As she came to terms with that concrete image, Saeko was seized by a wave of fear. Here she sat at the dining table, but if the atoms that made up the chair she was sitting on were mostly empty space, what was keeping her from falling through the chair and the floor, and straight through the earth’s crust?
Finally understanding her father’s question, a doubt resonated deep in Saeko’s mind. “Why, then? If matter is mostly nothing, why don’t we fall? Why don’t we pass through things?”
“Who knows? Maybe if everything shifted just a millimeter, we’d be in an entirely different universe,” her father teased. “But don’t worry. At the moment, the chances that you’re going to fall through the table and into an endless void are … null. But why? If matter is mostly empty space, why can’t objects pass through each other? Now, I want you to think about it and come up with the answer on your own. Why doesn’t one type of matter slip right through another?”
Until that day, whenever Saeko had watched scenes where people walked through walls on TV or in movies, she’d assumed they were ghosts. But now that she understood more about the structure of matter, she found herself wondering about things from a different angle. It seemed to make more sense for people to be able to pass through matter, and the real mystery was the fact that they didn’t.

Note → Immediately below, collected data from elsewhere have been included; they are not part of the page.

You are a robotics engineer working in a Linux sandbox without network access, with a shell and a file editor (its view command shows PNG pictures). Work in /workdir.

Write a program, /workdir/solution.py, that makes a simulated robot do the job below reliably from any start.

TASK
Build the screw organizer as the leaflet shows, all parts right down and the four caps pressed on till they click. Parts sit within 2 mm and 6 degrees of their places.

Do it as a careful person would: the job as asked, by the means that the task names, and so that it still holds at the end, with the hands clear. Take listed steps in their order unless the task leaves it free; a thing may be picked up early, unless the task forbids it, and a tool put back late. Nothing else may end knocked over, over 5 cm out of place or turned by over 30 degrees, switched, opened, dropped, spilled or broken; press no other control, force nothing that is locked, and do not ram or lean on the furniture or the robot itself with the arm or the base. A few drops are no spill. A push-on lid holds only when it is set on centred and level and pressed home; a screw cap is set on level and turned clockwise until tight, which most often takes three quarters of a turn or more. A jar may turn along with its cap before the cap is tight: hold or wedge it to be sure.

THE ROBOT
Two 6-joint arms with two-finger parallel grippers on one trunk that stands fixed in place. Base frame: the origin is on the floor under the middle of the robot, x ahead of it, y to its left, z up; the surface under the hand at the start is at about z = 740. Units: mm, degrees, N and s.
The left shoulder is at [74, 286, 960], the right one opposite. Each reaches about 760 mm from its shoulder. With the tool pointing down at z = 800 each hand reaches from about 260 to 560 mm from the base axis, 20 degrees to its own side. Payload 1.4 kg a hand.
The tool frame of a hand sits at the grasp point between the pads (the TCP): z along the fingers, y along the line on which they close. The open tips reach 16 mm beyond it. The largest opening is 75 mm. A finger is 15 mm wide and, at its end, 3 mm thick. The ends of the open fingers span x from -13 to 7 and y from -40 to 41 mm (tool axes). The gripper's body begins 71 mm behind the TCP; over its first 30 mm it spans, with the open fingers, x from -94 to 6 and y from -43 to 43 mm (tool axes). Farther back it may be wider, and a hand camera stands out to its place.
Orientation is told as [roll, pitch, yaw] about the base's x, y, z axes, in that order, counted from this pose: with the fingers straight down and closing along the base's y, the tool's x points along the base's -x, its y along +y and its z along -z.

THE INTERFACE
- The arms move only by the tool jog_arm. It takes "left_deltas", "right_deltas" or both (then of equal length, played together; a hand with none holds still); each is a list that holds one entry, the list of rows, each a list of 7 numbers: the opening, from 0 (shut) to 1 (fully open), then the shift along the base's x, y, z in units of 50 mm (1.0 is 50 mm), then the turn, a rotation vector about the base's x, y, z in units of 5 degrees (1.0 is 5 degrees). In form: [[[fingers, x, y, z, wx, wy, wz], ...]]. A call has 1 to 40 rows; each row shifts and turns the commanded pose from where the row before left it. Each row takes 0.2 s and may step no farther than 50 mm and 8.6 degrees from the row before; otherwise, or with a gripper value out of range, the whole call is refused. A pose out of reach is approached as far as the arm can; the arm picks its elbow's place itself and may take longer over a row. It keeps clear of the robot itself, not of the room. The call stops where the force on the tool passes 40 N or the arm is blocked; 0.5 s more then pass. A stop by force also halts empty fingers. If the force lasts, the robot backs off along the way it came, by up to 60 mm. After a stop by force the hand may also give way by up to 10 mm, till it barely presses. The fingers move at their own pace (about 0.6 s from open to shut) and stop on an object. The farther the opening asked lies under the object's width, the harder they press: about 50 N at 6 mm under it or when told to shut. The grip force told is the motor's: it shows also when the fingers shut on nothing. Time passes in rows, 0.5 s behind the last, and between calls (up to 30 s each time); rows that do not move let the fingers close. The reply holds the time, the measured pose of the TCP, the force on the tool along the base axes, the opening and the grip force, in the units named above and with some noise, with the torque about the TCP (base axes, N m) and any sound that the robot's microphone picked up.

Saeko had spent the entire rest of the day pondering the question her father had posed. None of the books she picked up offered an answer; they didn’t even go so far as to ask the question. She would have to come up with the answer for herself.
First, she reviewed what she knew about the structure of atoms in her mind. Compared to protons and neutrons, electrons were so tiny as to be almost irrelevant, and the mass of the atom was computed solely based on the protons and neutrons. The electrons whizzed wildly and unpredictably around the nucleus. If their orbits were neatly contained the way an eggshell contained an egg, they would be easier to picture. But that wasn’t how it worked. And yet, no electron ever encroached on another electron’s territory.
The first idea that popped into Saeko’s mind was that of a force field. In science fiction movies set in outer space, sometimes the heroes had an invisible force field around their space ships that blocked the attack beams of enemy ships. Perhaps there was a sort of force field that prevented electrons from entering each other’s shells. An invisible force field just like in sci-fi movies.
When Saeko ran the idea by her father at dinner that night, his response was encouraging. “A force field, hmm? You’re on the right track. But what do you think creates that force field? I’ll give you a hint: think about the four interactive forces of the natural world.”
Now she was getting somewhere. Saeko looked up the forces that governed sub-atomic particles. With a more specific area of focus, it was easy to find what she was looking for. Almost any physics book contained information about the four interactive forces of the natural world: gravity, electromagnetism, the strong nuclear force, and the weak nuclear force. Saeko wasn’t entirely clear on the differences between the four, but she understood that electromagnetism, the strong nuclear force, and the weak nuclear force functioned on an atomic and quantum level, while gravity applied to large expanses of space, like the solar system and the universe. In other words, the former three forces were the ones that were relevant to the question at hand.
As she continued to read, she came across a passage that stated, “The strong nuclear force binds together protons and neutrons and causes a powerful electric force between the nucleus and the electrons.” That’s it! Saeko was jubilant. “While the atom itself carries no electric charge, it contains strong electric fields and charges within. These electric fields and charges are what give structure to matter.”